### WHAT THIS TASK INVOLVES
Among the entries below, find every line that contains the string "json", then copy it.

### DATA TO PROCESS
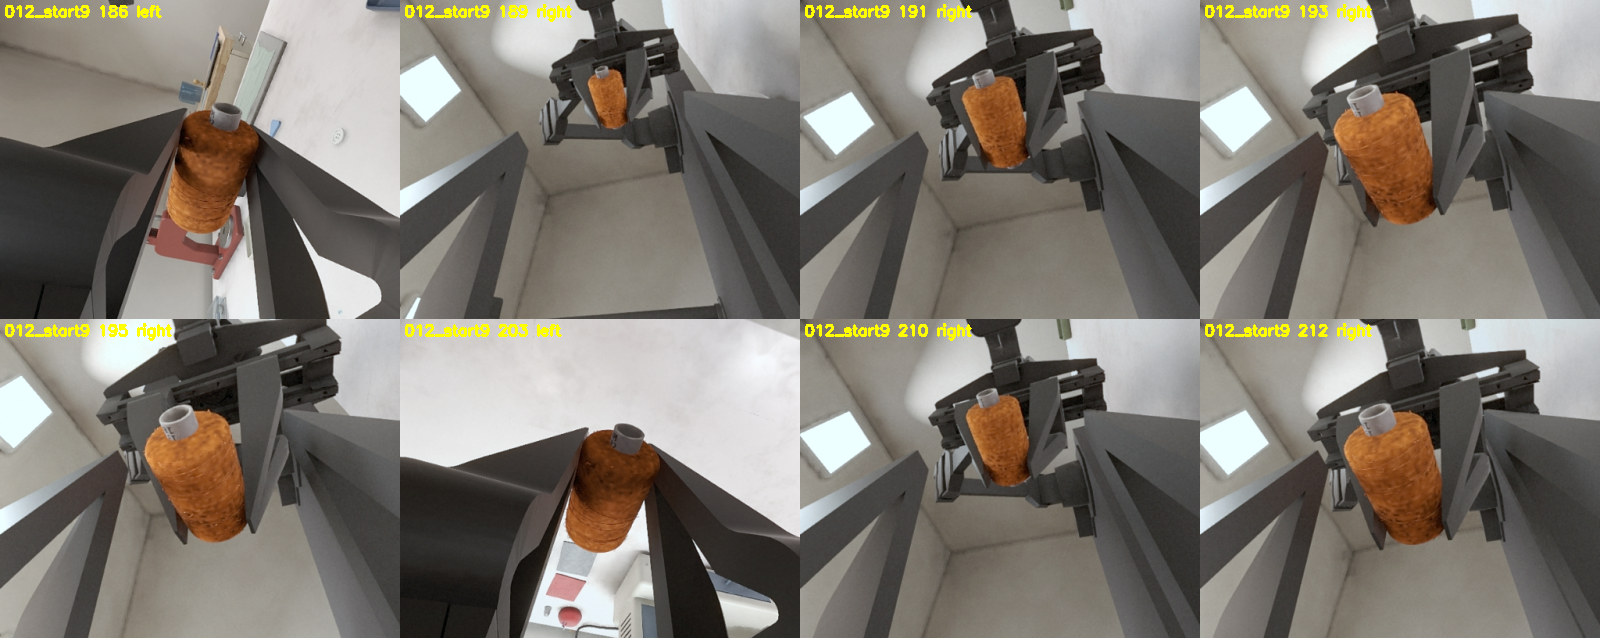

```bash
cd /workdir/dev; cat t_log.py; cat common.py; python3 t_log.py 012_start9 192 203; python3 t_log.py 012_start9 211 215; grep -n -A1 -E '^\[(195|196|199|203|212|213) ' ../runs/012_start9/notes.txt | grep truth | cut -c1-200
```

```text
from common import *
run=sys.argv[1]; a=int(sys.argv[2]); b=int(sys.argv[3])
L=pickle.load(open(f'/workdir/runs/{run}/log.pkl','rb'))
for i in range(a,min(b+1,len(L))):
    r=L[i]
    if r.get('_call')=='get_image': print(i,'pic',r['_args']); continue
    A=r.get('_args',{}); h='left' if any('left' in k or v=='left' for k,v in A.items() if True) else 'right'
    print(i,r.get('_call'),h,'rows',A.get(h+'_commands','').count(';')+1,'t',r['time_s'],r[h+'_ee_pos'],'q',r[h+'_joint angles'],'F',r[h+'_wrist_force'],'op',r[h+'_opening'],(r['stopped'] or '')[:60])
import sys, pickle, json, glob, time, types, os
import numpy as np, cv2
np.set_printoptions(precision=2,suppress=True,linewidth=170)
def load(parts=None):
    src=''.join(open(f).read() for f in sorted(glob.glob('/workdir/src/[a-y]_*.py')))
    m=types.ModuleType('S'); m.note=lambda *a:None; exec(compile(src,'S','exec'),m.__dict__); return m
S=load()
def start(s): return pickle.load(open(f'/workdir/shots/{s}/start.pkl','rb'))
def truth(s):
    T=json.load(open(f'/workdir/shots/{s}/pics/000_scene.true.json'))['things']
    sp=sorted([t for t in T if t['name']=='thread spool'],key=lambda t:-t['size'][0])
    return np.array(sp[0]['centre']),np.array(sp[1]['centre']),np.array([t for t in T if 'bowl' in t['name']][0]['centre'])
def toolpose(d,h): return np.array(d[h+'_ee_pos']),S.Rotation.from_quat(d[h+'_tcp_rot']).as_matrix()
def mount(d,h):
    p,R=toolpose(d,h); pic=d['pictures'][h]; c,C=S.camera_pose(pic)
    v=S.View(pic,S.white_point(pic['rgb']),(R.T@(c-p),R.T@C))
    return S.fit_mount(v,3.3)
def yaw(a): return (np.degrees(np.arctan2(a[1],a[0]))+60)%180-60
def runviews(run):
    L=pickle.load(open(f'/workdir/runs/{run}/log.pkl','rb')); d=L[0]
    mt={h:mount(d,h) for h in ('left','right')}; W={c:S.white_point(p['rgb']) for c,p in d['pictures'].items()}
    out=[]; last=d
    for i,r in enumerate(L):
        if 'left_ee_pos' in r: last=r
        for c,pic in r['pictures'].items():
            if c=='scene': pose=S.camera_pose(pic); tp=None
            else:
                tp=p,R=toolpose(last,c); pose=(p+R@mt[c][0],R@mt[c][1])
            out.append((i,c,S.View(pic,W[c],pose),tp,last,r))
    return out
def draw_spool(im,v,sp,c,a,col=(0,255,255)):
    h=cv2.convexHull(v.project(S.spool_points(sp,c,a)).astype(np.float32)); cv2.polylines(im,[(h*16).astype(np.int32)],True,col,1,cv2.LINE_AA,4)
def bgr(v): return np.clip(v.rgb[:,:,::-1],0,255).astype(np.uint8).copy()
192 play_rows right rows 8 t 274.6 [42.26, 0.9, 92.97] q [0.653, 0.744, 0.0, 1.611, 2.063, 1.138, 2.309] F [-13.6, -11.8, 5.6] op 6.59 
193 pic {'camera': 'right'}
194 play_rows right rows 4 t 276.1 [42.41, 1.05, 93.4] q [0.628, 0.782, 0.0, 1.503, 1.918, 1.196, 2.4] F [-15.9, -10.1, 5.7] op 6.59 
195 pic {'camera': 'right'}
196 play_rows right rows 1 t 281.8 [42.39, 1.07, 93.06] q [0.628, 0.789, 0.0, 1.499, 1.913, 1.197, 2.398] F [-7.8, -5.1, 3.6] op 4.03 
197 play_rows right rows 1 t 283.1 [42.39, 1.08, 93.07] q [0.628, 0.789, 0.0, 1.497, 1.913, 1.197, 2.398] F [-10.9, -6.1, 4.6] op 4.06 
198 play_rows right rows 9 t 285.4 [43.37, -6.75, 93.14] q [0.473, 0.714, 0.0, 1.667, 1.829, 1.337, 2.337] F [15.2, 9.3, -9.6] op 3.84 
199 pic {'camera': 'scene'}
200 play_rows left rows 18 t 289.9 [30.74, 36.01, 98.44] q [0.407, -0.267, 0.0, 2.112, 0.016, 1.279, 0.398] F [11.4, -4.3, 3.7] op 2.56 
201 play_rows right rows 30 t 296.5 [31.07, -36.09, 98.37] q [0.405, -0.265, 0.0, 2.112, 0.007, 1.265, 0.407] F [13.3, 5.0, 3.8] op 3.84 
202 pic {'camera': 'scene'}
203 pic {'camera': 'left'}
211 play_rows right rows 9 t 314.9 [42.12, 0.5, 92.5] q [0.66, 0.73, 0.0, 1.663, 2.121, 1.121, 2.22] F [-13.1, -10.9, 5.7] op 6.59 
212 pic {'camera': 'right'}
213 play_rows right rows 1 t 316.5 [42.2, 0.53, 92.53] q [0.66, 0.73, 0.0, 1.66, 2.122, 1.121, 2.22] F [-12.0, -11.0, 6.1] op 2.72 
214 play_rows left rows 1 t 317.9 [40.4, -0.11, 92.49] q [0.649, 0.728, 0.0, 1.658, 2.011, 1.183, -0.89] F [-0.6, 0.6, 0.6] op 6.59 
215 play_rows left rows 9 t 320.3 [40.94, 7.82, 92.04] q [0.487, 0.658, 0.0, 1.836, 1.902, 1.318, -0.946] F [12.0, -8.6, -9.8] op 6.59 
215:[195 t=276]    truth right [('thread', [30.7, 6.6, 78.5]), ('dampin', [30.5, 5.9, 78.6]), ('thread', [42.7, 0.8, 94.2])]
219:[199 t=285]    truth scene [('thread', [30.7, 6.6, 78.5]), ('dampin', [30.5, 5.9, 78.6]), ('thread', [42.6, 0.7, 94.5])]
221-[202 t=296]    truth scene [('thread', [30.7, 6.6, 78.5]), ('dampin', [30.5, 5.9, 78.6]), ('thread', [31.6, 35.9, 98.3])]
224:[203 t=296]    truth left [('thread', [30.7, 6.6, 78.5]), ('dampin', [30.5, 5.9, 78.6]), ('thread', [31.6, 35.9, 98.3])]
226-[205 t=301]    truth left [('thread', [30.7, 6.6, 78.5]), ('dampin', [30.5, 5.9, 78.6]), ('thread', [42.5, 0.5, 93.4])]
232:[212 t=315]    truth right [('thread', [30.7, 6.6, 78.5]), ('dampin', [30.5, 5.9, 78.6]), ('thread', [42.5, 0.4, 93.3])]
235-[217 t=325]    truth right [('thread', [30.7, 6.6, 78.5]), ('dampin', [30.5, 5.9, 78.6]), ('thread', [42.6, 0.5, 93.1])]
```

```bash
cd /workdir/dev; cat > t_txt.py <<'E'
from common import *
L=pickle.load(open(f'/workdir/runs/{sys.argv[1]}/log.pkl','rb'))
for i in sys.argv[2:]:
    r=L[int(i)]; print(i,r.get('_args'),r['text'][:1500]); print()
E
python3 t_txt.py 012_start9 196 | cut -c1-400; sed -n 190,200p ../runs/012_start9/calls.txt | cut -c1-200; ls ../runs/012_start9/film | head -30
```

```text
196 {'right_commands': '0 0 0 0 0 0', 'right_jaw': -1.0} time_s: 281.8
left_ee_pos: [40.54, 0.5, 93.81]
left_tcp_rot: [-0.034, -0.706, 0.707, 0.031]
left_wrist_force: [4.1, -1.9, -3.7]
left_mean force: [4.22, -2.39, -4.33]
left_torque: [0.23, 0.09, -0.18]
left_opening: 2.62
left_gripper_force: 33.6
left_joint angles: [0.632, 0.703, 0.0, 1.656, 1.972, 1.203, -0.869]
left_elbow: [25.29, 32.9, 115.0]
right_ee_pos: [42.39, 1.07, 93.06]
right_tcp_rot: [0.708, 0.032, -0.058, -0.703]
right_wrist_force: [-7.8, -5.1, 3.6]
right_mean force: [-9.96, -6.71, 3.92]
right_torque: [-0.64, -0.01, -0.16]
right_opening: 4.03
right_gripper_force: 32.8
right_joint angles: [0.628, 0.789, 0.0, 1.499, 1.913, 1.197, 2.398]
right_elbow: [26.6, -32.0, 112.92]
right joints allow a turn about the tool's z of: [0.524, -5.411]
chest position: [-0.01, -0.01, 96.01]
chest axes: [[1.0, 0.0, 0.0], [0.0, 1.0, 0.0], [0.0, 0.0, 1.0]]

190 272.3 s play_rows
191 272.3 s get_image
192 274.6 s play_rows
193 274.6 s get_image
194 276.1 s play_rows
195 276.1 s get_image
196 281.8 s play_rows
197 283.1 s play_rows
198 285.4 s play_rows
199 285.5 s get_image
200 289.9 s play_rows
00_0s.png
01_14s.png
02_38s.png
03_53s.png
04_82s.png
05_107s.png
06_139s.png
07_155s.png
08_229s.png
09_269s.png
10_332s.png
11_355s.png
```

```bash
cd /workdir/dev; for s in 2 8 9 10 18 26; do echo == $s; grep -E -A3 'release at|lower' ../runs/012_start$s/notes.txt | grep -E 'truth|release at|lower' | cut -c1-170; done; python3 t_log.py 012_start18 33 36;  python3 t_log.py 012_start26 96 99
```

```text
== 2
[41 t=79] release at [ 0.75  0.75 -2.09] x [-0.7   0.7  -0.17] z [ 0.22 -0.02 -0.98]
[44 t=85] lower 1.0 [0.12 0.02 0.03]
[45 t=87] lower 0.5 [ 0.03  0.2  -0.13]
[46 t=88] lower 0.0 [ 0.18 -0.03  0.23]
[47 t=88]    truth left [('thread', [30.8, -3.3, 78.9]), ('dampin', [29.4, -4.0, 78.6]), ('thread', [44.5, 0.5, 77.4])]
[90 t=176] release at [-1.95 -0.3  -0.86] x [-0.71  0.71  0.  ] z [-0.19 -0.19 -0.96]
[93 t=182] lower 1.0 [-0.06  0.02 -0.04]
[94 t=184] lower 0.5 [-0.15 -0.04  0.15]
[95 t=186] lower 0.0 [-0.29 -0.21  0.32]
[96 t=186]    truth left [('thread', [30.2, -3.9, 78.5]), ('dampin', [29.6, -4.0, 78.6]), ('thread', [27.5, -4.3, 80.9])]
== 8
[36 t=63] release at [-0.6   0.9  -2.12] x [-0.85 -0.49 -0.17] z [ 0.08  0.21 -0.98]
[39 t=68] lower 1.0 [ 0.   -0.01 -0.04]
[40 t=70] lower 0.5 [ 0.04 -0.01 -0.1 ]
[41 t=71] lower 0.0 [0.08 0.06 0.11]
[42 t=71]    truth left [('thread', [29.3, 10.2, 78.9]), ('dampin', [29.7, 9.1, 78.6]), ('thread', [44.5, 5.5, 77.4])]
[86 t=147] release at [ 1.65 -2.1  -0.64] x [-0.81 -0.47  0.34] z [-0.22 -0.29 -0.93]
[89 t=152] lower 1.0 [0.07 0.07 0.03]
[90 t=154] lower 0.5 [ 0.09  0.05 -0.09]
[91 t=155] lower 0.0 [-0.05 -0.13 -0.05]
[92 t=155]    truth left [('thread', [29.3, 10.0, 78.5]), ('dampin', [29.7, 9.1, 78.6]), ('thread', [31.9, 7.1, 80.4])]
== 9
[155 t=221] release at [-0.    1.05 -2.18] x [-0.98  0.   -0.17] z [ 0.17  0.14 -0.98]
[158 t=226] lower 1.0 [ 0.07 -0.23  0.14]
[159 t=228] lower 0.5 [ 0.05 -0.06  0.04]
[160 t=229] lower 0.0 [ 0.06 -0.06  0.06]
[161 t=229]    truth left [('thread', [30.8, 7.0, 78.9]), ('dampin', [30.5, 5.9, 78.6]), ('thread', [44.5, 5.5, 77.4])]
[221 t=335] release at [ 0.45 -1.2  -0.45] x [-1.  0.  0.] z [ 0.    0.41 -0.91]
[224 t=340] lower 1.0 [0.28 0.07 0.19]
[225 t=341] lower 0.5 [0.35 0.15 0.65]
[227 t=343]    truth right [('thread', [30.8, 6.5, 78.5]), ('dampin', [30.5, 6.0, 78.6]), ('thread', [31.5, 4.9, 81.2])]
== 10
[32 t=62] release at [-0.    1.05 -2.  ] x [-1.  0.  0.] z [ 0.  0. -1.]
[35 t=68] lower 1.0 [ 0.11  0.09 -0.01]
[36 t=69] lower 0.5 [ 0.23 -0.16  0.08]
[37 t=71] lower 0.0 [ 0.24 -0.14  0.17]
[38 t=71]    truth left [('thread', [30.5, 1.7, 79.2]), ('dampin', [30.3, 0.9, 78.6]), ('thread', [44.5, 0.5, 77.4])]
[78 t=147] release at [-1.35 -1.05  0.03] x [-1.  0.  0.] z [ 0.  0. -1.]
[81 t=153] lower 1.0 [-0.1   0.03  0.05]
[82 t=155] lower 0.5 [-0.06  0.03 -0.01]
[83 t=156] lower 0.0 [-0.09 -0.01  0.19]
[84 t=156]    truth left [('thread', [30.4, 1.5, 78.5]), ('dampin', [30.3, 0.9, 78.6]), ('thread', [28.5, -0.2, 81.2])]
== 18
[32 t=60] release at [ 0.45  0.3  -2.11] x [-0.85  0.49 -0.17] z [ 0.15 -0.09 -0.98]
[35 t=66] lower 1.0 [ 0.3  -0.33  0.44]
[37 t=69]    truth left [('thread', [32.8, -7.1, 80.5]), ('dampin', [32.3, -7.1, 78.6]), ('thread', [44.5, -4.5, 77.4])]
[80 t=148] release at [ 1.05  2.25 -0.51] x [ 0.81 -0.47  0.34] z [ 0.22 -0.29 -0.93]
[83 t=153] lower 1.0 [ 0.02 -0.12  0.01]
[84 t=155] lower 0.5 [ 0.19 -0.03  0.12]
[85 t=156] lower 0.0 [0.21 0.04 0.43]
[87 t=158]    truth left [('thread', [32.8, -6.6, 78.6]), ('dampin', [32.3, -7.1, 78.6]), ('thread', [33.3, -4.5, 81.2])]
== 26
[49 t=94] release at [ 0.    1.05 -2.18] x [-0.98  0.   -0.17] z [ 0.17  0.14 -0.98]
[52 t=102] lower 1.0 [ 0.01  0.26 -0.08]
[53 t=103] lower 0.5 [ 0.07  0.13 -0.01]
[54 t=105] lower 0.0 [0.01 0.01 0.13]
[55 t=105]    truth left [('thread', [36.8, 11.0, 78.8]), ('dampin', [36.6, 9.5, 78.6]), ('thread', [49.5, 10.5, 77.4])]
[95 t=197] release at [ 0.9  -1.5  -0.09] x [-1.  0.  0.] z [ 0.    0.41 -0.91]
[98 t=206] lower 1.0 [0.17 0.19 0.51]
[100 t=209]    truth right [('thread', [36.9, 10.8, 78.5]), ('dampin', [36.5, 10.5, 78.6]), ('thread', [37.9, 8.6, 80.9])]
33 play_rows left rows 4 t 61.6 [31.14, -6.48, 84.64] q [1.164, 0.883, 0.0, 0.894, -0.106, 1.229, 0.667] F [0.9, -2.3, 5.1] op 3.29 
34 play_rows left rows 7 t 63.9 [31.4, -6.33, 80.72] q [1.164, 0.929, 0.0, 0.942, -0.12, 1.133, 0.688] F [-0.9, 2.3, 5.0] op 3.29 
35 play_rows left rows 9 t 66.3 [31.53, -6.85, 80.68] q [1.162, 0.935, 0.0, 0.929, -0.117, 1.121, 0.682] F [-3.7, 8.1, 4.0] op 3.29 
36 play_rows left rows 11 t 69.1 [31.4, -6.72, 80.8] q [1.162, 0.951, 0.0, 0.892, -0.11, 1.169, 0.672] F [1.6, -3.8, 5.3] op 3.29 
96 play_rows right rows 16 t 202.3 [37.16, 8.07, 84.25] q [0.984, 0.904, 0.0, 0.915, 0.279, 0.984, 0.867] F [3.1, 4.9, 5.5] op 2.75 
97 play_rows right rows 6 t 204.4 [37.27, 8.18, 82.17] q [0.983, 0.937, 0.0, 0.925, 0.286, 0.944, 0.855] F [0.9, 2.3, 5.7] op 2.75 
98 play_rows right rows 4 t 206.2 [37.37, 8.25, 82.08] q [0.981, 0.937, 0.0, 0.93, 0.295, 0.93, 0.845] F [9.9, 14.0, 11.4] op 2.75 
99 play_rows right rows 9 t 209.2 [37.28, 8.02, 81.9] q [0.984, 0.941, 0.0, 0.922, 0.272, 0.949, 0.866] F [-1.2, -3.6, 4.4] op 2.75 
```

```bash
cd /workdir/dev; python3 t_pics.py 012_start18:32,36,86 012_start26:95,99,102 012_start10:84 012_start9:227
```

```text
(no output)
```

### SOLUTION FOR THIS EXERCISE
import sys, pickle, json, glob, time, types, os
    T=json.load(open(f'/workdir/shots/{s}/pics/000_scene.true.json'))['things']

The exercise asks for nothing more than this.